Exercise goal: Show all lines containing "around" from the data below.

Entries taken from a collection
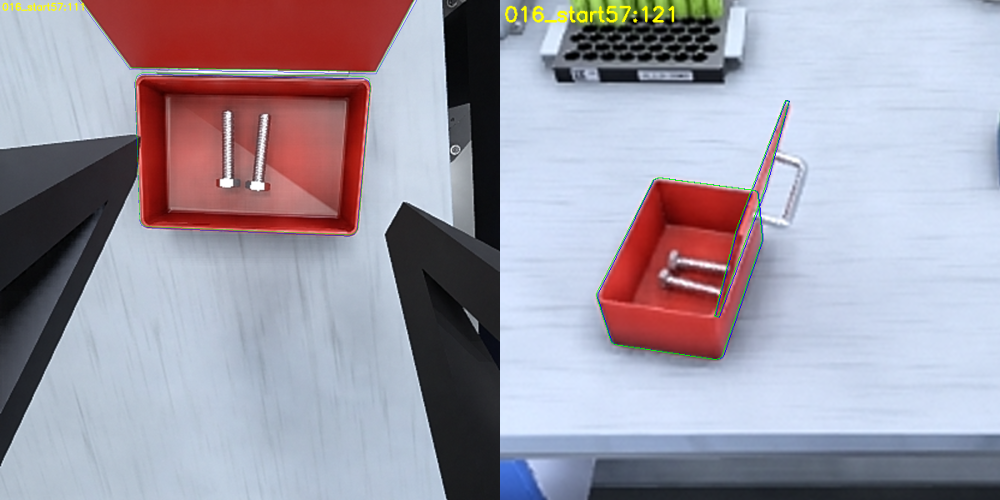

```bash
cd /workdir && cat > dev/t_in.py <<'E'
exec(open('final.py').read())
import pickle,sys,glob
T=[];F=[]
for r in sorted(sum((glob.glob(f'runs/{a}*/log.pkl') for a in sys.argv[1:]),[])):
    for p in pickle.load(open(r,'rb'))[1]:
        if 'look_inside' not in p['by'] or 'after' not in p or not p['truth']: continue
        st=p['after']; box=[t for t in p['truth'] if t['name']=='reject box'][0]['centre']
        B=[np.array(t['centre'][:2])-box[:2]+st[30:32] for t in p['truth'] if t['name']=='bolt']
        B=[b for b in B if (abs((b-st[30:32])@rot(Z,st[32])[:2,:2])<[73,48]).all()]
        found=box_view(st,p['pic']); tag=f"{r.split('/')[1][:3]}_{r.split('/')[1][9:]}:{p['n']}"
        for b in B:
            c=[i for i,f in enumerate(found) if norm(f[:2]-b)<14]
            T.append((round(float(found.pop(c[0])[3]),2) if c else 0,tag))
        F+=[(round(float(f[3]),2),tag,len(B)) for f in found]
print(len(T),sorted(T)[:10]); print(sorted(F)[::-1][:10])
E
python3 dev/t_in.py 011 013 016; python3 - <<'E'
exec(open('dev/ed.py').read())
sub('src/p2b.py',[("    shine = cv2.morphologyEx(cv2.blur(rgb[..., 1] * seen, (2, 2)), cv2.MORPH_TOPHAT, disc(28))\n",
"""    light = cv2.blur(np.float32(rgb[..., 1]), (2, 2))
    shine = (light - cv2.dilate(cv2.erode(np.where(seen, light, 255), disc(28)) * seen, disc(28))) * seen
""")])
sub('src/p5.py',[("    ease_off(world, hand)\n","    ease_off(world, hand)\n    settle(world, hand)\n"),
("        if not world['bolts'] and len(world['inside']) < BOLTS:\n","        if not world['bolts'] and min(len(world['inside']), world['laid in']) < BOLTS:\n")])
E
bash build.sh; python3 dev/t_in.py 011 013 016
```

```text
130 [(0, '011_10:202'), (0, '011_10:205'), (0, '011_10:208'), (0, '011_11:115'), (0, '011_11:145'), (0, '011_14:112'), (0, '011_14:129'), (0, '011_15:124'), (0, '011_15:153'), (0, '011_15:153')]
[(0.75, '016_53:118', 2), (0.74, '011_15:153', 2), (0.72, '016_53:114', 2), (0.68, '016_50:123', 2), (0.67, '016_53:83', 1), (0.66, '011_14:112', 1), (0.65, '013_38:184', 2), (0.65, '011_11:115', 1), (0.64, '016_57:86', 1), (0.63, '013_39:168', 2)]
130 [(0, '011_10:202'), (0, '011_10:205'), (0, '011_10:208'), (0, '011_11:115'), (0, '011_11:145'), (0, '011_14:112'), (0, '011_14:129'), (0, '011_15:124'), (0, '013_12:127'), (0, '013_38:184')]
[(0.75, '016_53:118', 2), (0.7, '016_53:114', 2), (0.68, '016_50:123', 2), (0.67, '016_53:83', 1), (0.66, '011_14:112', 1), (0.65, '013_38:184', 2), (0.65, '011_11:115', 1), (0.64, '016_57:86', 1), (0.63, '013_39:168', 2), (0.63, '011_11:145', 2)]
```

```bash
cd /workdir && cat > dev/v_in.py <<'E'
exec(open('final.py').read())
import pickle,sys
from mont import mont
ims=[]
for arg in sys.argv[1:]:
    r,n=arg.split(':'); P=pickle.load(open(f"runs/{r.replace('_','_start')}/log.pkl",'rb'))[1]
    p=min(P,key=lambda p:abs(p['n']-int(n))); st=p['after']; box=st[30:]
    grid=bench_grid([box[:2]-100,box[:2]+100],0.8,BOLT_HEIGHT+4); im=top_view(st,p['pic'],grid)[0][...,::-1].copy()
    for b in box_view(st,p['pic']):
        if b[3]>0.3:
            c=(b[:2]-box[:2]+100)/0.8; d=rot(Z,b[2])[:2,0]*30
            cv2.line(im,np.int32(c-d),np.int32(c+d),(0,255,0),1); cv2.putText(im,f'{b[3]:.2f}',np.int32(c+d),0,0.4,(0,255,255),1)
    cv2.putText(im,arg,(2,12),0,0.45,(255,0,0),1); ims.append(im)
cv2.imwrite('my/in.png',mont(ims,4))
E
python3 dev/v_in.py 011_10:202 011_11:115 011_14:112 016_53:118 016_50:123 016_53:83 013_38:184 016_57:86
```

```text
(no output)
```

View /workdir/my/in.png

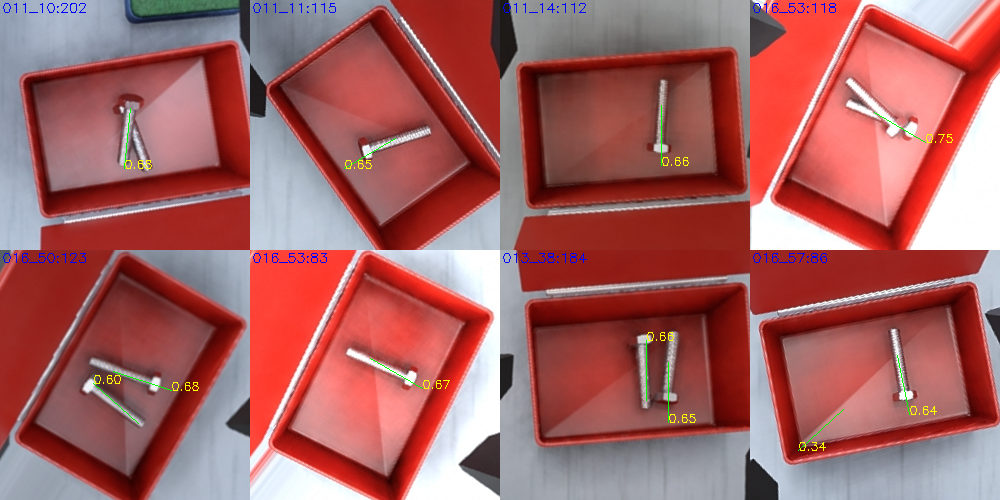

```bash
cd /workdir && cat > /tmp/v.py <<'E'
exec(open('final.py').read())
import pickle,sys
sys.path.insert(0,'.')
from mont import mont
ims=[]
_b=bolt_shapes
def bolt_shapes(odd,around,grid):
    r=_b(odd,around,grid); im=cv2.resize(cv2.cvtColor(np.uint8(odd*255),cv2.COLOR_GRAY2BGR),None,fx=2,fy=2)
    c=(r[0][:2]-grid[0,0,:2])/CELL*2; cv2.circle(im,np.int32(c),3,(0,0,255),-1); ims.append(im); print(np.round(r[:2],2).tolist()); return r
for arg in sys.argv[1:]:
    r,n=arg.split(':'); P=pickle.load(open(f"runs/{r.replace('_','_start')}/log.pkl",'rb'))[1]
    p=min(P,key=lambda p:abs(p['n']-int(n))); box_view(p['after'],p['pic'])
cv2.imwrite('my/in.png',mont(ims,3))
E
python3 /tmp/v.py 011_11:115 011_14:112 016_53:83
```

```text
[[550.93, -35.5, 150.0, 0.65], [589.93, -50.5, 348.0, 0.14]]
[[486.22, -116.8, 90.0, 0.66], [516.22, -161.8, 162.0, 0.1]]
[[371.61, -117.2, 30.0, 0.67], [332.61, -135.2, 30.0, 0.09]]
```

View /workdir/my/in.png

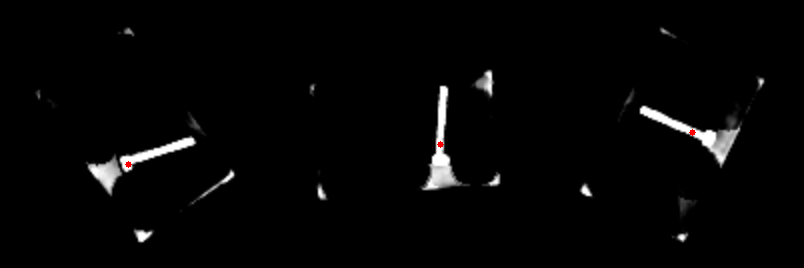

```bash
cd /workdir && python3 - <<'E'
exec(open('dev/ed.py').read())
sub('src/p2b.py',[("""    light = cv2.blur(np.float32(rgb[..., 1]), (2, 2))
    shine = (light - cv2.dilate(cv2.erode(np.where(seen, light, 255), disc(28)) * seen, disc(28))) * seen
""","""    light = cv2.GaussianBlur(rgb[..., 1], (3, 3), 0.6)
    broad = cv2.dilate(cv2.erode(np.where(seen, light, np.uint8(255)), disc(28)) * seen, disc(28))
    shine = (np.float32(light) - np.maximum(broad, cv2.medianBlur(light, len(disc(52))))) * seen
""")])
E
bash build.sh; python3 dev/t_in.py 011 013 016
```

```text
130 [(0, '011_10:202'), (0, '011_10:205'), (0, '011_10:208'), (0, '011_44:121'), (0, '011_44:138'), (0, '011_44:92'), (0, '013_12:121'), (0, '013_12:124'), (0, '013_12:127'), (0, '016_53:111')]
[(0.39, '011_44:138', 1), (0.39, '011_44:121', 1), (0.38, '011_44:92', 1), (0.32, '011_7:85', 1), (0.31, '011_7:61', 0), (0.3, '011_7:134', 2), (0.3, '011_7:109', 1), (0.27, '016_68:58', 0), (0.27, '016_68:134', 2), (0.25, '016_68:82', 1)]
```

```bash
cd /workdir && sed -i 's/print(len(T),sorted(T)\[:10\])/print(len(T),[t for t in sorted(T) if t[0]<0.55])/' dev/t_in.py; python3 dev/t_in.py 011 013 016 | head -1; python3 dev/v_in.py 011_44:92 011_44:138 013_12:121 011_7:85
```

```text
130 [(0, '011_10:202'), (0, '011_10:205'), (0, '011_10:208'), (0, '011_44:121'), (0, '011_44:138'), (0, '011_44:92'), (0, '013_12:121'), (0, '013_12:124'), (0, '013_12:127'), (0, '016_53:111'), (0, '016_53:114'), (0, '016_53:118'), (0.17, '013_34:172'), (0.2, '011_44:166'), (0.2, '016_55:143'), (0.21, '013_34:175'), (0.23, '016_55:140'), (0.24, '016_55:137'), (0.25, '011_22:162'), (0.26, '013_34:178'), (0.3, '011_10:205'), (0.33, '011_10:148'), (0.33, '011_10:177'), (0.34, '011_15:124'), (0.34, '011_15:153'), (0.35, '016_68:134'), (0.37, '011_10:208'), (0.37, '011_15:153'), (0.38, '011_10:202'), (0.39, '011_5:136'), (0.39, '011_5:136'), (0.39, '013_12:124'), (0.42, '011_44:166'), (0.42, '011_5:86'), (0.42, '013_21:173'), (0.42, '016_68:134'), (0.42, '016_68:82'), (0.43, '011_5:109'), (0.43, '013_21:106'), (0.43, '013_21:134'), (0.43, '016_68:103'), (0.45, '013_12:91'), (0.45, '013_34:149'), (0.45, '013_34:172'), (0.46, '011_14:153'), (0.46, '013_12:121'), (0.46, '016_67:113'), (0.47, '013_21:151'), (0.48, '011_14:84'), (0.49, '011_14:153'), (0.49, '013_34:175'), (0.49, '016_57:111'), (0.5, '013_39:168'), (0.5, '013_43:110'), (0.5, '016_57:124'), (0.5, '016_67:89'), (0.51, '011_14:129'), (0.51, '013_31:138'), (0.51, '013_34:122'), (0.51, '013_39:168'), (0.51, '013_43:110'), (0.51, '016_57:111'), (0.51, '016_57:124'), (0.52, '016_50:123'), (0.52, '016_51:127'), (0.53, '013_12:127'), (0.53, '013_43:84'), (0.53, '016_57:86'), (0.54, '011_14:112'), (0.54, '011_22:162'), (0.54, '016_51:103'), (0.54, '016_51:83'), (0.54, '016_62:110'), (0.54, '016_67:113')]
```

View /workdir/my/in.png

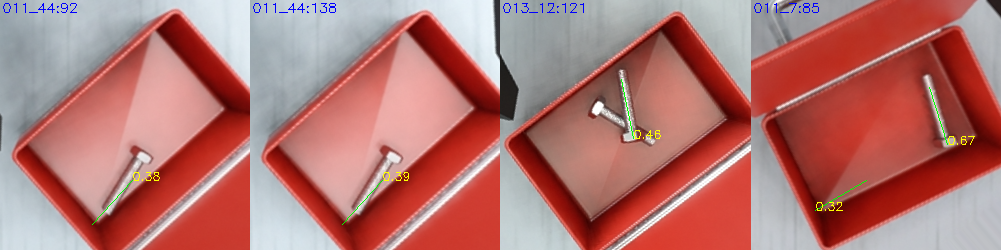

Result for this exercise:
def bolt_shapes(odd,around,grid):
    r=_b(odd,around,grid); im=cv2.resize(cv2.cvtColor(np.uint8(odd*255),cv2.COLOR_GRAY2BGR),None,fx=2,fy=2)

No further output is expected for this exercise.